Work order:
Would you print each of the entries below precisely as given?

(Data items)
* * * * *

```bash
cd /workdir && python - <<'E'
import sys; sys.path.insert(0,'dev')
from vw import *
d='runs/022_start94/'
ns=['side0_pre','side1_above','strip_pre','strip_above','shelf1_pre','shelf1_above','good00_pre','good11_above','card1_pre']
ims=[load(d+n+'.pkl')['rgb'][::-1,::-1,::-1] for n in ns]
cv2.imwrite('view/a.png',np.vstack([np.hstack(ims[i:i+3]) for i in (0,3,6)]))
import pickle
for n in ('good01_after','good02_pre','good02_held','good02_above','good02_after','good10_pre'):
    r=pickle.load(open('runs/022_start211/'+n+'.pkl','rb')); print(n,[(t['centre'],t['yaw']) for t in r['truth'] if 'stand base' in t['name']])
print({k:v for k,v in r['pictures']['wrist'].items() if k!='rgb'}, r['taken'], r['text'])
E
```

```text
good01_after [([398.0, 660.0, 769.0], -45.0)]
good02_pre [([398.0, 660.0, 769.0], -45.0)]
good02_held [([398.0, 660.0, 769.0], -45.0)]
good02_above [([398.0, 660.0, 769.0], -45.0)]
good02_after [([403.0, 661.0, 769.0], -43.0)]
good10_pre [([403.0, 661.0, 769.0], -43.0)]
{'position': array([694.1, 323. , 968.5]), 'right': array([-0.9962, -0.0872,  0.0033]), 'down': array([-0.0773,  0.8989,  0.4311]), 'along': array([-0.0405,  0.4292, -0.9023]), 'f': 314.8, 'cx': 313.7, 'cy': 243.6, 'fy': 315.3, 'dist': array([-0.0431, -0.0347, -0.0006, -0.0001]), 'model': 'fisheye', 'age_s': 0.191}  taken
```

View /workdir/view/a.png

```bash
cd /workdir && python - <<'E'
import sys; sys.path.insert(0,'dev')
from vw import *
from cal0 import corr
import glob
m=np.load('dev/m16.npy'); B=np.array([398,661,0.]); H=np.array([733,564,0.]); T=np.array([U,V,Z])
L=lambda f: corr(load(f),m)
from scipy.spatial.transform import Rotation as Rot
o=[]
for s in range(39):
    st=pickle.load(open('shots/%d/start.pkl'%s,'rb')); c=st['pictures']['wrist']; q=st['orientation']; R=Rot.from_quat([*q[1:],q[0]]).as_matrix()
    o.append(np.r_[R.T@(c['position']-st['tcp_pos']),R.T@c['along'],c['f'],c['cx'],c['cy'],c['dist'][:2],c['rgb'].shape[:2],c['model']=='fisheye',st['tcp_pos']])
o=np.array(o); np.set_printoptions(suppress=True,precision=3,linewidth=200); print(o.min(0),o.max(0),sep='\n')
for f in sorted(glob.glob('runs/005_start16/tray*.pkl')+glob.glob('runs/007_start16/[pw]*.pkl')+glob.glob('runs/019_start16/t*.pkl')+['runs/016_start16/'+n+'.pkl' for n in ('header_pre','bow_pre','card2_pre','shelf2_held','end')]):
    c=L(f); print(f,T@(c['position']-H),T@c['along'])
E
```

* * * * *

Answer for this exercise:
```bash
cd /workdir && python - <<'E'
import sys; sys.path.insert(0,'dev')
from vw import *
d='runs/022_start94/'
ns=['side0_pre','side1_above','strip_pre','strip_above','shelf1_pre','shelf1_above','good00_pre','good11_above','card1_pre']
ims=[load(d+n+'.pkl')['rgb'][::-1,::-1,::-1] for n in ns]
cv2.imwrite('view/a.png',np.vstack([np.hstack(ims[i:i+3]) for i in (0,3,6)]))
import pickle
for n in ('good01_after','good02_pre','good02_held','good02_above','good02_after','good10_pre'):
    r=pickle.load(open('runs/022_start211/'+n+'.pkl','rb')); print(n,[(t['centre'],t['yaw']) for t in r['truth'] if 'stand base' in t['name']])
print({k:v for k,v in r['pictures']['wrist'].items() if k!='rgb'}, r['taken'], r['text'])
E
```

```text
good01_after [([398.0, 660.0, 769.0], -45.0)]
good02_pre [([398.0, 660.0, 769.0], -45.0)]
good02_held [([398.0, 660.0, 769.0], -45.0)]
good02_above [([398.0, 660.0, 769.0], -45.0)]
good02_after [([403.0, 661.0, 769.0], -43.0)]
good10_pre [([403.0, 661.0, 769.0], -43.0)]
{'position': array([694.1, 323. , 968.5]), 'right': array([-0.9962, -0.0872,  0.0033]), 'down': array([-0.0773,  0.8989,  0.4311]), 'along': array([-0.0405,  0.4292, -0.9023]), 'f': 314.8, 'cx': 313.7, 'cy': 243.6, 'fy': 315.3, 'dist': array([-0.0431, -0.0347, -0.0006, -0.0001]), 'model': 'fisheye', 'age_s': 0.191}  taken
```

View /workdir/view/a.png

```bash
cd /workdir && python - <<'E'
import sys; sys.path.insert(0,'dev')
from vw import *
from cal0 import corr
import glob
m=np.load('dev/m16.npy'); B=np.array([398,661,0.]); H=np.array([733,564,0.]); T=np.array([U,V,Z])
L=lambda f: corr(load(f),m)
from scipy.spatial.transform import Rotation as Rot
o=[]
for s in range(39):
    st=pickle.load(open('shots/%d/start.pkl'%s,'rb')); c=st['pictures']['wrist']; q=st['orientation']; R=Rot.from_quat([*q[1:],q[0]]).as_matrix()
    o.append(np.r_[R.T@(c['position']-st['tcp_pos']),R.T@c['along'],c['f'],c['cx'],c['cy'],c['dist'][:2],c['rgb'].shape[:2],c['model']=='fisheye',st['tcp_pos']])
o=np.array(o); np.set_printoptions(suppress=True,precision=3,linewidth=200); print(o.min(0),o.max(0),sep='\n')
for f in sorted(glob.glob('runs/005_start16/tray*.pkl')+glob.glob('runs/007_start16/[pw]*.pkl')+glob.glob('runs/019_start16/t*.pkl')+['runs/016_start16/'+n+'.pkl' for n in ('header_pre','bow_pre','card2_pre','shelf2_held','end')]):
    c=L(f); print(f,T@(c['position']-H),T@c['along'])
E
```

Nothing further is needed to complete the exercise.